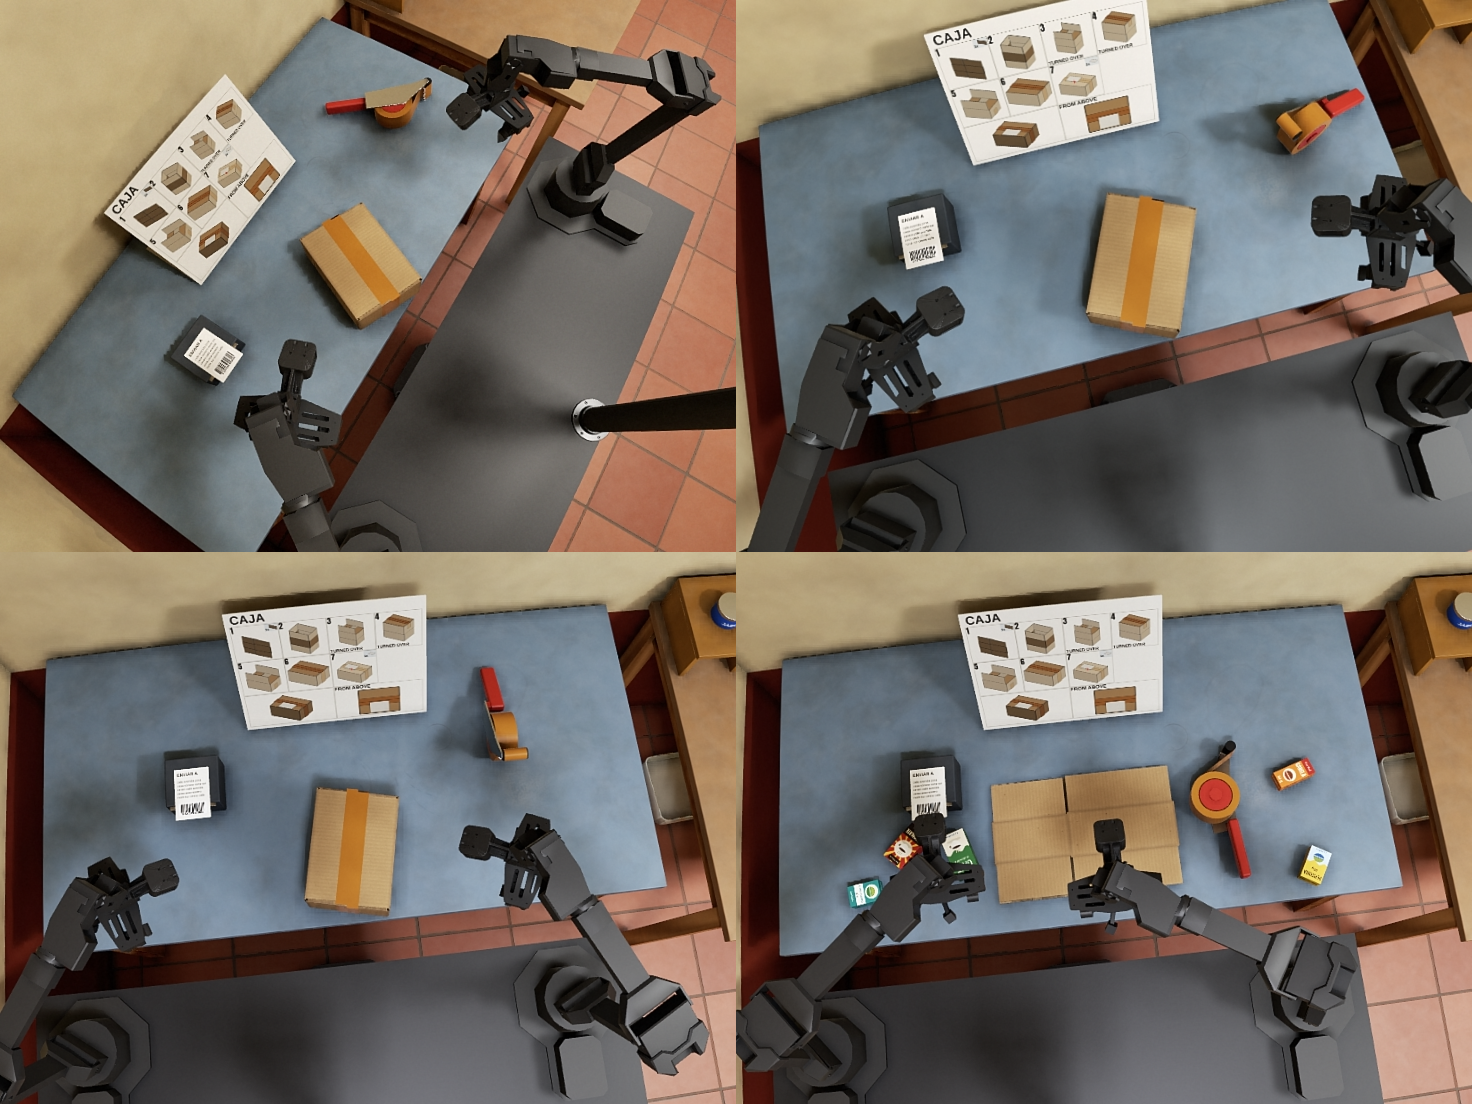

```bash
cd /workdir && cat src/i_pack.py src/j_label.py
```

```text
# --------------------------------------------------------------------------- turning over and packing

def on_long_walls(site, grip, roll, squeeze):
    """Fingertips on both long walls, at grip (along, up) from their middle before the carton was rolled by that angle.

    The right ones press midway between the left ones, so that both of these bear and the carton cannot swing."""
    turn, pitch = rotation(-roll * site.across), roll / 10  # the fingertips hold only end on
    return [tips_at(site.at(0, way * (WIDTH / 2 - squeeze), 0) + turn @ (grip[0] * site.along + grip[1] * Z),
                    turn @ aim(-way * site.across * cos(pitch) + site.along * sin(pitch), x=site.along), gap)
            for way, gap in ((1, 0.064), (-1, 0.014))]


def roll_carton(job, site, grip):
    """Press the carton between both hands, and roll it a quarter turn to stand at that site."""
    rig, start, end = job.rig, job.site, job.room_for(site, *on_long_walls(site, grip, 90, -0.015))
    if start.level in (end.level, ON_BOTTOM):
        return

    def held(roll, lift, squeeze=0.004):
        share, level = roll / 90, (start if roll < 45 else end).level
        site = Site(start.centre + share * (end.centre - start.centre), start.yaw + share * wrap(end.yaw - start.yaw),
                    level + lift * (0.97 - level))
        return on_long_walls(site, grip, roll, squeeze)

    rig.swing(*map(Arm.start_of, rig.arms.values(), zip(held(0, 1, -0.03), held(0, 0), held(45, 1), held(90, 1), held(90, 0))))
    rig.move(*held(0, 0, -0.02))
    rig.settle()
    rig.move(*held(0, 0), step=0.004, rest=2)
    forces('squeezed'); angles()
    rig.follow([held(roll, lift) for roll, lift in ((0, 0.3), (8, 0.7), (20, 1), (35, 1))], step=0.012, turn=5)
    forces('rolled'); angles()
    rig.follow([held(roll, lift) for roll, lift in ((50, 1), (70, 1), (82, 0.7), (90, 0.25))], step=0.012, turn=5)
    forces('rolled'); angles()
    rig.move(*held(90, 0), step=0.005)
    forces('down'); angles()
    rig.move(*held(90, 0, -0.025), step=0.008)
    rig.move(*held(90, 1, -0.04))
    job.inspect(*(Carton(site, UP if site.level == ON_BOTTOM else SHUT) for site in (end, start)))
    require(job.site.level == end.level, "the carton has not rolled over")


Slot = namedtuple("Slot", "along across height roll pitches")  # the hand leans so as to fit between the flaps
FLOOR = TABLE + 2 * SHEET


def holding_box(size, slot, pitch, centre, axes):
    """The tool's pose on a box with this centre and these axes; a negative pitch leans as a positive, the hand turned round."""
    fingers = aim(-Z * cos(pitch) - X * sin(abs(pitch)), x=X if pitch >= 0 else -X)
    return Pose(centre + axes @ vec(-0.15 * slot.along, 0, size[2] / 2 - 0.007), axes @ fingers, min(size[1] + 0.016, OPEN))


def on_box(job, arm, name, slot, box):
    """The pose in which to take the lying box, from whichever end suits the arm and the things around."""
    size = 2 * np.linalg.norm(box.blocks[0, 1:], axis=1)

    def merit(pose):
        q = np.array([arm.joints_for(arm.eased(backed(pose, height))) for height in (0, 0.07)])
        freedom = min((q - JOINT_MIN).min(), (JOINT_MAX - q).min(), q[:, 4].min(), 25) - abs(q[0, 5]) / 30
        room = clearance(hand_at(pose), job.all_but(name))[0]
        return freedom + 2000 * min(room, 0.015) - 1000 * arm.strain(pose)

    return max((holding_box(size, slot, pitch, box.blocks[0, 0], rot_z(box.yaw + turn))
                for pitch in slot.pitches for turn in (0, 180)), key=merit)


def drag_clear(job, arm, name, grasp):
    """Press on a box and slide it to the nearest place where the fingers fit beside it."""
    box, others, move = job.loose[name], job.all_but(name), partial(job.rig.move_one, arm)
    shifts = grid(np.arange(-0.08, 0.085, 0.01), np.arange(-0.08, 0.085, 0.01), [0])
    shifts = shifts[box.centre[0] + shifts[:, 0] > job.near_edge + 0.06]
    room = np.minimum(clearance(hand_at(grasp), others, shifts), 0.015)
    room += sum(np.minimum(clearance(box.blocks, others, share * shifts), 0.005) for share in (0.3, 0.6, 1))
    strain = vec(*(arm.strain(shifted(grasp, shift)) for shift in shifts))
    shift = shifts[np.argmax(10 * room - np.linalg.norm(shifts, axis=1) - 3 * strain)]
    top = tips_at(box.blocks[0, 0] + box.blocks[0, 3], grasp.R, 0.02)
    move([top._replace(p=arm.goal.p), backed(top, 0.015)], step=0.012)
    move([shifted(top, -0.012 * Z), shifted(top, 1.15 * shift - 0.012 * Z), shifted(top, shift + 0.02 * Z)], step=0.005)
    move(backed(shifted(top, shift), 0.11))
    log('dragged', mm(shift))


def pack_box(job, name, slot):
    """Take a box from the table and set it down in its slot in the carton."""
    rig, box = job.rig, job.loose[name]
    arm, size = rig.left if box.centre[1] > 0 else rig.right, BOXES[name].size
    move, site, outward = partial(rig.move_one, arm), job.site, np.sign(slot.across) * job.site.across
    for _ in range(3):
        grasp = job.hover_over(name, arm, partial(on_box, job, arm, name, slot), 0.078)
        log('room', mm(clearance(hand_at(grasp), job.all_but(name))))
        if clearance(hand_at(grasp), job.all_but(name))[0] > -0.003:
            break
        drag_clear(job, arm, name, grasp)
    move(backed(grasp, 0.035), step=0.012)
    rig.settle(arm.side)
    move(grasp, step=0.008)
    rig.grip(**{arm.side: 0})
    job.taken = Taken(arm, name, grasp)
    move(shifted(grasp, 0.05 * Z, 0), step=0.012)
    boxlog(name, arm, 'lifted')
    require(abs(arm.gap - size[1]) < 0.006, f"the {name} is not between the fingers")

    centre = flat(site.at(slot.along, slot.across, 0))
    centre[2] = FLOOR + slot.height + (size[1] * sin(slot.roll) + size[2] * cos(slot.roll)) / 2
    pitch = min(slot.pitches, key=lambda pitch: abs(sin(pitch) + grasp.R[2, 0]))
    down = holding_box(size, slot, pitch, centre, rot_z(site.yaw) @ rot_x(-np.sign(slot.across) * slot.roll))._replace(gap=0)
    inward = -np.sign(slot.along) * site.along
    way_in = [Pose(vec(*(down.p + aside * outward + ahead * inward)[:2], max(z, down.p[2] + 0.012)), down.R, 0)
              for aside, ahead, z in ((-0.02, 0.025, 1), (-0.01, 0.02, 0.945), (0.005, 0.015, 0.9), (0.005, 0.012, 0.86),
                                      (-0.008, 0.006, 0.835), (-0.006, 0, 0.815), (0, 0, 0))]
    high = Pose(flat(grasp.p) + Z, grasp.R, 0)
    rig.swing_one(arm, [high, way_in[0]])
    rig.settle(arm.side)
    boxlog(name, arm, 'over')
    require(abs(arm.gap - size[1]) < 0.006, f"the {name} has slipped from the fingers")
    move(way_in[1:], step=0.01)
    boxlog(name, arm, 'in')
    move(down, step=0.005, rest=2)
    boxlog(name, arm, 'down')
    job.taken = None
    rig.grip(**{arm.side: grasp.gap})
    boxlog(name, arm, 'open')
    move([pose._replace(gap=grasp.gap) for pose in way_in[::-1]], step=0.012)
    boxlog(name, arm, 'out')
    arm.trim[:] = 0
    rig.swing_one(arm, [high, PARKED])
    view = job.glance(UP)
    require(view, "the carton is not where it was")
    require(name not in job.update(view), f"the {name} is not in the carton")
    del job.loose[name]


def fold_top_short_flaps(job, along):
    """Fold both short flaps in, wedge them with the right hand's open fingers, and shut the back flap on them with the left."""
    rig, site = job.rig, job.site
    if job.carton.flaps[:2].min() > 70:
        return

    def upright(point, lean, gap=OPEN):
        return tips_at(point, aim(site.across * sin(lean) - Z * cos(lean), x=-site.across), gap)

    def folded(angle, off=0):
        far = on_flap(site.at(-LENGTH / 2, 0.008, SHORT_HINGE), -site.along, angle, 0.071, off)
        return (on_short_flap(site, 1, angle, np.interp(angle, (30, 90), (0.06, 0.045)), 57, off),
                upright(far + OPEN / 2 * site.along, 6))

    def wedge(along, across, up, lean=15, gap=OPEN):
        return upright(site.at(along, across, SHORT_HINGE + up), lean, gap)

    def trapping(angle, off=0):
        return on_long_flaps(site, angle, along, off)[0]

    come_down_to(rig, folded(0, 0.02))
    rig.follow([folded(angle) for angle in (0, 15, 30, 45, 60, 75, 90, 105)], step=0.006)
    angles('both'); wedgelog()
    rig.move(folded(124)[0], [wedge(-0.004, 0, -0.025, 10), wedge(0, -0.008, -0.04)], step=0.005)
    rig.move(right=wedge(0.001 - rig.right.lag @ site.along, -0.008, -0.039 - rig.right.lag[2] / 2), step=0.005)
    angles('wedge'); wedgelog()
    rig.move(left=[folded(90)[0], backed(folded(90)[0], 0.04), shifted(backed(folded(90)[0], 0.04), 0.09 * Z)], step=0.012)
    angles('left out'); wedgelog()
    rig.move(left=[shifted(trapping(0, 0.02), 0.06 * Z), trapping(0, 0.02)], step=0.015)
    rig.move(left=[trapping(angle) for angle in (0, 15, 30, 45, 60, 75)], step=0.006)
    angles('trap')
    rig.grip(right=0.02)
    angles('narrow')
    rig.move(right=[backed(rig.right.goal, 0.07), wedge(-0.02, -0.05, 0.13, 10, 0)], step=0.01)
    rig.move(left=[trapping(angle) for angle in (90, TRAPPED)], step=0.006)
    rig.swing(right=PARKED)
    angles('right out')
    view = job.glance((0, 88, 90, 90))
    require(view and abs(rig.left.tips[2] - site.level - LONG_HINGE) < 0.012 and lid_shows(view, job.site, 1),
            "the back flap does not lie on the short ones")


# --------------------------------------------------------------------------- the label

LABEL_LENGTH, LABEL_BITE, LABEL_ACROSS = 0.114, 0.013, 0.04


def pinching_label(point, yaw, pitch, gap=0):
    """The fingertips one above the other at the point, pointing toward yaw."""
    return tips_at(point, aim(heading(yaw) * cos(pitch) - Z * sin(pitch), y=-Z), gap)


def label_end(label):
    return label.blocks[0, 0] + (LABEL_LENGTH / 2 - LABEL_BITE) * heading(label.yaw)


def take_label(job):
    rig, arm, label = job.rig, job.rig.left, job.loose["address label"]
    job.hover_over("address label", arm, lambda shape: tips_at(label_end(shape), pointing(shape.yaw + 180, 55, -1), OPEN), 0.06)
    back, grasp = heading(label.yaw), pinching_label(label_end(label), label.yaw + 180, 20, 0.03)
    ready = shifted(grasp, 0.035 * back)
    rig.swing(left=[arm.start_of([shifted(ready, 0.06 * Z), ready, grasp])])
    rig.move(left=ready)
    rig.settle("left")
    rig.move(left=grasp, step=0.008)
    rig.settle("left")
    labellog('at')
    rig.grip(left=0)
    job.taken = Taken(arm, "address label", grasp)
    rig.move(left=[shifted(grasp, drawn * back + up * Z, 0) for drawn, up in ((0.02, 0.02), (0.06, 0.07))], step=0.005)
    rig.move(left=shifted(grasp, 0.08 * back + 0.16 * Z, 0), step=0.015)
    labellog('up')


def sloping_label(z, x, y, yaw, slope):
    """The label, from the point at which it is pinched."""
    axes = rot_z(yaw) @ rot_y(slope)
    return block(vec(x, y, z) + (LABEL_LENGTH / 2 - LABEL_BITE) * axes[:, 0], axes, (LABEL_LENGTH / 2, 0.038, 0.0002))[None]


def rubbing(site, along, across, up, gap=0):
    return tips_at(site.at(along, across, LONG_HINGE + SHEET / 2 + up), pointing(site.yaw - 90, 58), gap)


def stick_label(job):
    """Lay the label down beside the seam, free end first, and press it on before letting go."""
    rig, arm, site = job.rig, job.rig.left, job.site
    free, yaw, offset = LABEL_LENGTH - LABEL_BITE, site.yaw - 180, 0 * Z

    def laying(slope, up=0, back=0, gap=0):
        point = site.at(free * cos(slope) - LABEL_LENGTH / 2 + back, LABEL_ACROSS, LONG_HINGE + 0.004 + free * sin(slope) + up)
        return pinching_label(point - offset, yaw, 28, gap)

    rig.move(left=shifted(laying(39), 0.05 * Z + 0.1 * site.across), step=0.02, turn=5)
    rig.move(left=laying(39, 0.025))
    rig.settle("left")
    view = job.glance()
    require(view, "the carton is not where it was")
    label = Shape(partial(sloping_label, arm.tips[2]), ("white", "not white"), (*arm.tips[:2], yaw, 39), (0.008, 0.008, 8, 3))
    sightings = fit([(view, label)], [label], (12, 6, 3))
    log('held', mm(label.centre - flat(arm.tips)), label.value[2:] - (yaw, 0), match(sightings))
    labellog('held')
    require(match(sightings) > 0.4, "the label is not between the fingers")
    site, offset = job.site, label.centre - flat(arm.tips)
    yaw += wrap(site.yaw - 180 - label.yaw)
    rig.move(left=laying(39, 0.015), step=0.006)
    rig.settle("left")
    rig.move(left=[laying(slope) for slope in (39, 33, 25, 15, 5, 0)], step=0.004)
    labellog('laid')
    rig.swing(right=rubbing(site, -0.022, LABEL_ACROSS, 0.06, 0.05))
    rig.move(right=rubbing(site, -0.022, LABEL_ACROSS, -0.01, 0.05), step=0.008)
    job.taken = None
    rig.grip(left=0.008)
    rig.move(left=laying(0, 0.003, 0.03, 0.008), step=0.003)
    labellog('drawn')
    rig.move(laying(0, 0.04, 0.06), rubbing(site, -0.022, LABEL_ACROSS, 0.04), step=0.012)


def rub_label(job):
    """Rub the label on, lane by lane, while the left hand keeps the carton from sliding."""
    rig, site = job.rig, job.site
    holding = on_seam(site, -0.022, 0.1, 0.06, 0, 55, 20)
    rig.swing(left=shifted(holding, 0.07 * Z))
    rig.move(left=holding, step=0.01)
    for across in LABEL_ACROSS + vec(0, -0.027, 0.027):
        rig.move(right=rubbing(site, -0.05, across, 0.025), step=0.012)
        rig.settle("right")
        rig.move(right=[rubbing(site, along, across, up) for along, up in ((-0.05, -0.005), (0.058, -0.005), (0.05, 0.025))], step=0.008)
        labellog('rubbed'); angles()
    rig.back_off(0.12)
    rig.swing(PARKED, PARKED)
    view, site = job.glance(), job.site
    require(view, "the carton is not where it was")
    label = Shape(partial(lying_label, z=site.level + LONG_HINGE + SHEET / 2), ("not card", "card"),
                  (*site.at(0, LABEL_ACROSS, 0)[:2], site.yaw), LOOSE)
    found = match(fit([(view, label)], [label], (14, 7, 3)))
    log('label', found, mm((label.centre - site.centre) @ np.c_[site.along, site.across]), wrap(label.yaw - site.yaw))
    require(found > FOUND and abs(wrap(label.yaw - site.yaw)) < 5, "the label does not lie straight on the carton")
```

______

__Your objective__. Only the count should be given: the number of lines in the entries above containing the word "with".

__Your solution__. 2